Again there are conflicting beliefs about whether individual effort and virtue, or collective action and mutual support are most important in disabled people’s lives:

  • Disabled people have the ability and strength to improve our own individual lives, through hard work, determination, and a deliberately cultivated positive mental attitude. Each of us has it within our power to make our lives better. It's not beyond our control.

This can be a relief to people who might otherwise feel completely helpless, at the mercy of hostile people and indifferent institutions. On the other hand …

  • Disabled people's lives and potential are often severely limited by inadequate services and supports, and by systemic ableism that are beyond any one disabled person's control. Good habits and a positive mindset alone can only get you so far. And many forms of ableism simply can't be overcome by individual initiative.

While this idea may seem discouraging, it can also be a relief to know that your own misfortunes are not entirely your fault, or a reflection on your character and effort.

Which view to emphasize depends a lot on what you need.

Some disabled people are so swamped by hardships, barriers, and misery that what they need most is a dose of personal empowerment and optimism – even if it's unrealistic.
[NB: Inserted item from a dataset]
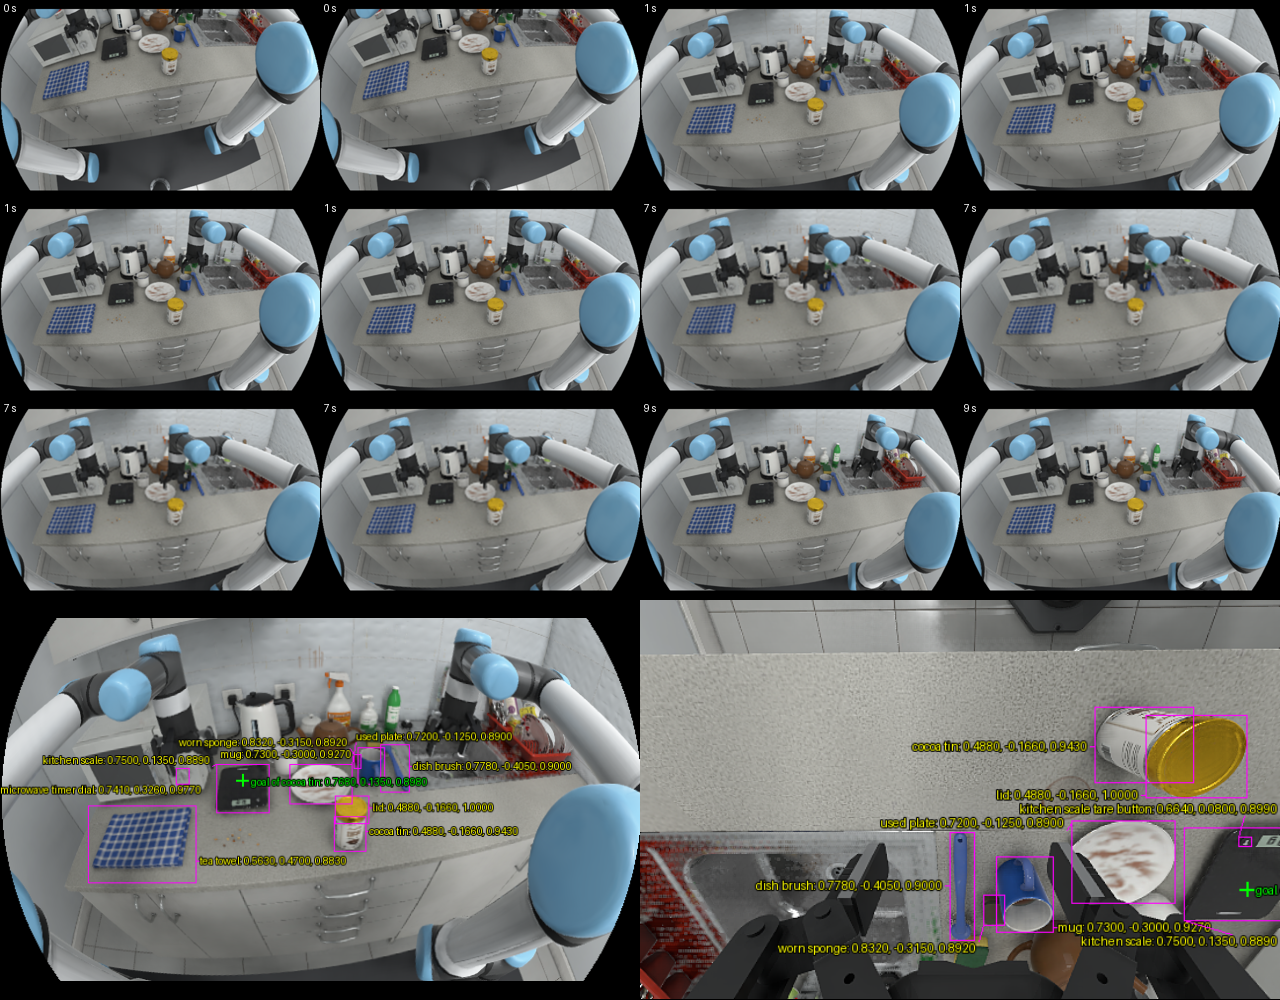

But other disabled people put too much emphasis on self-improvement, and are either unaware of or ignore systemic problems that make everything harder – and for some impossible – for everyone with disabilities. And when positivity and hard work don’t overcome flights of stairs and under-funded services, the self-help, personal responsibility perspective can make you feel like a failure.

Some combination of the two approaches seems like the best way to go.

We can have confidence in ourselves — our talents and capabilities, while at the same time calling out the social structures and policies that get in our way and thwart the wellbeing and ambitions of other disabled people. We can take responsibility for our own actions and choices, while not hesitating to call out others when they are, in fact, oppressing us. We can try to be better people ourselves, while trying just as hard to build better communities.

Life with disabilities is full of contradictions. An important key to understanding disabled people – and for disabled people understanding ourselves – is understanding that opposite, even annoyingly contradictory ideas, feelings, and messages about disability can all be true at once.